Design, Architecture, Photography: Every House on Langland Road

Milton Keynes has just marked the 50th anniversary of designation as one of the UK’s last new towns. The whole place is a remarkable piece of design research with its meticulous plans and radical ideas which have survived, to varying degrees, both in the archive and the built environment. One of the key early objectives of the Development Corporation was to get houses built quickly: you can’t have a city without people.

 

Detail from architects’ 6m long design drawing of Netherfield showing context of site. Reproduced courtesy of Chris Cross.

 

The grid road system produced sites of around 1km square and the early housing projects were predominantly social and characteristically large scale.
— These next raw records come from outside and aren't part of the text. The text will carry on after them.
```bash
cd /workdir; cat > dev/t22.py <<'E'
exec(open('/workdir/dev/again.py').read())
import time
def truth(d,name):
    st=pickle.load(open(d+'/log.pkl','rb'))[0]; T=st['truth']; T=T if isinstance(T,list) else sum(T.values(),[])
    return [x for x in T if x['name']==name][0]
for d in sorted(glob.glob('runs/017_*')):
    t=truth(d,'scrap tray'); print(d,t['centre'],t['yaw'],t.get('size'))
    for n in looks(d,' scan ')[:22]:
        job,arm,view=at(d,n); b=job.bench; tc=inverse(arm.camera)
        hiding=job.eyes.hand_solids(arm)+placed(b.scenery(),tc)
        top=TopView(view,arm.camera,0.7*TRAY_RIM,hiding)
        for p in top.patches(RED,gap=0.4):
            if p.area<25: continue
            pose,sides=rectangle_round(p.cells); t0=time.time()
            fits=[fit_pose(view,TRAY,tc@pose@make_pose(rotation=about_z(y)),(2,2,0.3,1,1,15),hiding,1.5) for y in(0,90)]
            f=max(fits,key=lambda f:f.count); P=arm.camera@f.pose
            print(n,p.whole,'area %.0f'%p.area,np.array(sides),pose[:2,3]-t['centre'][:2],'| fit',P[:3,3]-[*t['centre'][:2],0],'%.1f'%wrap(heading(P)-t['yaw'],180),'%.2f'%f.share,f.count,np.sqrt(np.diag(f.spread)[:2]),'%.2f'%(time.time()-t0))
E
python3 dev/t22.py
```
One of these, Netherfield, was designed in the early 1970s by four architects known as the “Grunt Group”. Jeremy Dixon, Ed Jones, Chris Cross and Mike Gold had previously worked together on various proposals and projects including a number of social housing schemes in London.

 

Detail from architects’ 6m long design drawing of Netherfield showing layout of site. Reproduced courtesy of Chris Cross.

 

In Milton Keynes the group produced a rationalist vision of modern living which drew together modernist 20th century aesthetics with 18th century notions of context and setting. The result is a grid of 0.8km long terraces of one to three storey houses that grow out of the rise and fall of the landscape. The houses are different heights but the roofs are all level. The interiors exceed Parker Morris standards. The generous landscaping around them is currently the subject of an avaricious regeneration programme.

 

Detail from architects’ 6m long design drawing of Netherfield showing landscaping of site. Reproduced courtesy of Chris Cross.

 

An exhibition exploring the development, and current state, of Netherfield, opens at the Architectural Association next week (private view 6:30pm, 11th January, 2018). Every House on Langland Road, by Darren Umney and Simon Phipps, was funded by an Arts Council England grant and was first shown at Milton Keynes Gallery as part of the MK50 programme. The show brings together a number of representations of Netherfield including original architects’ drawings (one of these is a 6m x 3m long tracing paper roll which documents the whole design process) and photography of the estate as it was built and documented by John Donat.

 

Detail from architects’ 6m long design drawing of Netherfield showing section of housing on site. Reproduced courtesy of Chris Cross.

 

Material from the archives is juxtaposed with contemporary images which reflect and expose the visual impact of the buildings, the topographical sweep of the site, and the structural aesthetics of architectural photography. A paper on the project has been published in cultural geographies. The exhibition continues until 10 February. Every House on Langland Road was funded by Arts Council England with additional support from Milton Keynes Gallery and the Architectural Association. It would not have been possible without the generosity of the architects and the patience of the archivists at the Centre for Buckinghamshire Studies, the RIBA and the Milton Keynes City Discovery Centre. Simon’s extensive and extending photographic archive of post-war architecture can be found on Instagram.

 

A leporello of Every House on Langland Road, produced for the exhibition. The influence of Ed Ruscha is acknowledged.